Our overall goal is to address key data gaps in our understanding of PFAS occurrence and fate in the rural landscape and agricultural operations using a combination of field, laboratory and modeling activities.

Progress Summary:

For Obj. 1, Penn State completed sampling and analysis of 66 private wells from their rural well-owner network. Ten PFAS were detected with the highest being PFOA and PFOS 20 and 22 ng/L, respectively, and 7 wells above the EPA’s proposed drinking water standard of 4.0 ng/L. In IN, we collected and analyzed PFAS occurrence in surface water at 93 locations compared to well water. PFAS were detected in 99% of surface water samples evidence that surface water is more vulnerable to PFAS contamination compared to well water, which we hypothesized to be due to the extensive tile drainage and the glacial aquifer system limiting vertical transport. Total PFAS in groundwater and surface water was <LOQ – 24 ng/L and <LOQ – 93 ng/L, respectfully. Long-chain homologues were detected 2.6 times more frequently in surface water than well water. Surface water with the highest PFAS detection frequency and concentrations were in first-order streams draining from agricultural fields or impacted by NPDES discharge. In neither PA or IN studies was there a distinct spatial trend in total PFAS detected with respect to distance from biosolids applications.

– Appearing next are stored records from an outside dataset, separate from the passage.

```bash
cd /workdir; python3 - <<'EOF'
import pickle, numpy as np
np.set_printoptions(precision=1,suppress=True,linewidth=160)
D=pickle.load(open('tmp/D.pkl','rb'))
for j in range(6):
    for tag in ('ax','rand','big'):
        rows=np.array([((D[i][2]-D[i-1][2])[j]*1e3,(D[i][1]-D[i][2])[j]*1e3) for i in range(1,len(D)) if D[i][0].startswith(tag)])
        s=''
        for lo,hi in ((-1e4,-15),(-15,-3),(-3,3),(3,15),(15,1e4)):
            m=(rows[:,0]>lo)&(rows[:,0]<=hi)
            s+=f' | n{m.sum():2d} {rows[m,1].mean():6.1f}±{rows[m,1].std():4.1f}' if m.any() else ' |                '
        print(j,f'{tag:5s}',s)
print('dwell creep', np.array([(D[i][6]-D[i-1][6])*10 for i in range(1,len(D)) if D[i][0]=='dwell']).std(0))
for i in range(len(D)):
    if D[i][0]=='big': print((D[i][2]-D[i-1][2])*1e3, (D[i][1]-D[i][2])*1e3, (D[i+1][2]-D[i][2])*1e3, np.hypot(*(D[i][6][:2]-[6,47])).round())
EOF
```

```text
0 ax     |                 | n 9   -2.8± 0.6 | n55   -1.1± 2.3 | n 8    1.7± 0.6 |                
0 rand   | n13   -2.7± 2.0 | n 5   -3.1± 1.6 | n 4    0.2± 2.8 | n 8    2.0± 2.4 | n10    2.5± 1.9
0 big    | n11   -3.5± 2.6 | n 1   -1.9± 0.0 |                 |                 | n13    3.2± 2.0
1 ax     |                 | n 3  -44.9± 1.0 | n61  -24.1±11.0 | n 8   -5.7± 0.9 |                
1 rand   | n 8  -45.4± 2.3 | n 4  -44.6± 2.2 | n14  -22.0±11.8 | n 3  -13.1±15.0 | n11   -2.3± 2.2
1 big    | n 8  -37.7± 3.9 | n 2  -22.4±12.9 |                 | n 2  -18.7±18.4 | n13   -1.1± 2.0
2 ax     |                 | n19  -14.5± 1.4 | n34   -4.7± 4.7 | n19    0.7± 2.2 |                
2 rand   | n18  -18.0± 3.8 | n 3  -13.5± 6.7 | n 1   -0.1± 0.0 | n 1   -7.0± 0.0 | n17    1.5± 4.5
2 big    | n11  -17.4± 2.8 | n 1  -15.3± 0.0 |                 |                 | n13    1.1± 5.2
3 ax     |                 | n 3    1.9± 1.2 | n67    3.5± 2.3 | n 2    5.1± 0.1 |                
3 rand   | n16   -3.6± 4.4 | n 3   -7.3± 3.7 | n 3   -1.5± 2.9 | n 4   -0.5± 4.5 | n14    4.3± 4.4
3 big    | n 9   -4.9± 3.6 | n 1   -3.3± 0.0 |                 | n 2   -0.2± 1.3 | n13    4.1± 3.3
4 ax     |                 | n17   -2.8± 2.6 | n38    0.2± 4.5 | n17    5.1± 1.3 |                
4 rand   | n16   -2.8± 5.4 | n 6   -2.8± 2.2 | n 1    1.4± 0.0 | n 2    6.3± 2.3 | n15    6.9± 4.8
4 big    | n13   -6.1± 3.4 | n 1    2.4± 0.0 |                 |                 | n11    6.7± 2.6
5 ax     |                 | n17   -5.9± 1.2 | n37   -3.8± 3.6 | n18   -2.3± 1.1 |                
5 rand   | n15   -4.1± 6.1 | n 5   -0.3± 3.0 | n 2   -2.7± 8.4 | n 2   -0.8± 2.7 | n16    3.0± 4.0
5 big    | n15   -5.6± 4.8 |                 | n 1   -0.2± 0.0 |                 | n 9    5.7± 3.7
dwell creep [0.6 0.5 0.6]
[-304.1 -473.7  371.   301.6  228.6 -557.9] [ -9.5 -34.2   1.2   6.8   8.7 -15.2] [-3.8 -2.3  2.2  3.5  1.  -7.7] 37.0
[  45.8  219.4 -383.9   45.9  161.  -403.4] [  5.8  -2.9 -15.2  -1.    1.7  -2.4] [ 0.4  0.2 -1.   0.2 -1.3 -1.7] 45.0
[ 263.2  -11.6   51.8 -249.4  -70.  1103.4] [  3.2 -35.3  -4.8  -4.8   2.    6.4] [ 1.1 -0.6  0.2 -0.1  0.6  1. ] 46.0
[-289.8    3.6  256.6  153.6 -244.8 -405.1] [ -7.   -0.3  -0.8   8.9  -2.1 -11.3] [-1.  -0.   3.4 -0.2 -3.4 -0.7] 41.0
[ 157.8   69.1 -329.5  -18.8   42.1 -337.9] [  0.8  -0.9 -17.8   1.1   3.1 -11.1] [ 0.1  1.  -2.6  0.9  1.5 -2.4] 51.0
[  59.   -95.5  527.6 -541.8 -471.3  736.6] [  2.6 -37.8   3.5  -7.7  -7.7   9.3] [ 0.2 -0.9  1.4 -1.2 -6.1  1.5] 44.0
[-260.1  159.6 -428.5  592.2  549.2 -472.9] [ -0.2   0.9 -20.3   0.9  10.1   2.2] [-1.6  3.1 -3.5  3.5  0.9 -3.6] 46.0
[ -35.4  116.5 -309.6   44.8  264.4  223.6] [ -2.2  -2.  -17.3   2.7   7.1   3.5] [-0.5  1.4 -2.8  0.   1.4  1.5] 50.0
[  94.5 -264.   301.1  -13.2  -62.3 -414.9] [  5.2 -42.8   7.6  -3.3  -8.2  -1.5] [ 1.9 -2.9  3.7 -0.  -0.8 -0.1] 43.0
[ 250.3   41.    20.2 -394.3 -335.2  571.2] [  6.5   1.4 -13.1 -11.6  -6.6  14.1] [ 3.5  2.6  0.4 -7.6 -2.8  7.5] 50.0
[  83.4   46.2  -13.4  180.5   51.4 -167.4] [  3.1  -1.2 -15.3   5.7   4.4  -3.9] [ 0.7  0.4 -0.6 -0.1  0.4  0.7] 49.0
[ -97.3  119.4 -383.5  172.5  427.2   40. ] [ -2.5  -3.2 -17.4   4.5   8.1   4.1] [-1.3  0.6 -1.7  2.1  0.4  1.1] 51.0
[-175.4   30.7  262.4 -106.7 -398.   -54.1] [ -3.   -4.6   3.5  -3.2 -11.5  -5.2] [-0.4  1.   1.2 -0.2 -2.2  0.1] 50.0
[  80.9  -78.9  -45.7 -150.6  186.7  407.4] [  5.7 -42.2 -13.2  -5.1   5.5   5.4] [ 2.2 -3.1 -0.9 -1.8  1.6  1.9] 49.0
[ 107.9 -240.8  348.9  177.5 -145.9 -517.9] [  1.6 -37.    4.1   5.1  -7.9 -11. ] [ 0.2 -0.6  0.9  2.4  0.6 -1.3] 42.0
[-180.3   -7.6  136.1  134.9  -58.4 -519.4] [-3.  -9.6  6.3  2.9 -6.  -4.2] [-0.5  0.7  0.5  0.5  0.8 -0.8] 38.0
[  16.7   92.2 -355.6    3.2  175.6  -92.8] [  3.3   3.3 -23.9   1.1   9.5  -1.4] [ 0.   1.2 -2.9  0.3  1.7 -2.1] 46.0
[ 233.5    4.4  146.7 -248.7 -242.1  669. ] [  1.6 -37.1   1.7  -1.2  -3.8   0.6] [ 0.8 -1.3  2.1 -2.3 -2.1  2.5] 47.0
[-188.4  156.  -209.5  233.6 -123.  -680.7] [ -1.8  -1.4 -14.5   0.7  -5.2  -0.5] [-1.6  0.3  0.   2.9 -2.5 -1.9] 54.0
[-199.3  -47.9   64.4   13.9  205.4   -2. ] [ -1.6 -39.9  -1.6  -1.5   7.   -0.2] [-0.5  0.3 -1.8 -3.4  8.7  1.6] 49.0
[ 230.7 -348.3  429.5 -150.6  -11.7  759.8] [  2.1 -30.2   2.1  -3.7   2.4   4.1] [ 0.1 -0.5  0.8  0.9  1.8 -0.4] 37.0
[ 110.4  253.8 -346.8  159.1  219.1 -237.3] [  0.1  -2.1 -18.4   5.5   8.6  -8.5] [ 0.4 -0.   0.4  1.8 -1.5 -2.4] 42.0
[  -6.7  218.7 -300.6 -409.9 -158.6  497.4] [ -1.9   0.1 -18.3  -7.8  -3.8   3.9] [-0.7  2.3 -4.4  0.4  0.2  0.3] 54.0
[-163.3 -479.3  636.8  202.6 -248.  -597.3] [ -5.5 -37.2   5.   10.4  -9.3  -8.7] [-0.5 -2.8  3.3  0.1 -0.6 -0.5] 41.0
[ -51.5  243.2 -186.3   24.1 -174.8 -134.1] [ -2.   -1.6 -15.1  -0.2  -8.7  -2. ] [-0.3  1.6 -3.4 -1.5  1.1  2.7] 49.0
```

For Obj. 2, bi-monthly sampling of influent and effluent from the Penn State plant was completed, compiled, and shared with facility operators. PFAS in monitoring well (MW) samples taken at the Penn State effluent spray-irrigation ‘Living Filter’ site was ubiquitous with totals as high as 157 ng/L. In the corn silage sampled, PFBA contributed 82-100% of PFAS concentrations.

For Obj. 3, the results of the VA reclamation site lysimeter study evaluating x1 and x5 biosolids application rate as well as effect of applying a biosolids-mulch blend, and blended was written up and is being submitted. In the VA HRSD study, groundwater from 7 MWs, soil cores, and runoff were collected prior and after the 2023 biosolids application (last application was 2017) to establish legacy PFAS levels and monitor temporal trends. Generally, the  most detected PFAS in groundwater were short chain PFAAs (76% to 98% for C4-C6) and PFBS, PFOS, and PFOA were detected in >60% of all samples. PFOA had the highest concentration in groundwater (221.4 ng/l), followed by PFPeA (92.9 ng/L), PFHxA (78.2 ng/L) and PFBS (71.1 ng/L). In runoff, 20 PFAS were detected in samples collected pre-biosolid application with long chain PFAAs being dominant and PFOS having the highest average concentration of 686 ng/L. Similarly, PFOS was the most abundant in the 0-2 ft depth. Total PFAS in the 2023 biosolids was 257 ng/g with 84% being diPAPs. Pre-application data indicates that PFAS at the farm can be attributed to historic application of biosolids; however, all three rainwater collections also contained PFAS (~7 ng/L) with most being PFOS.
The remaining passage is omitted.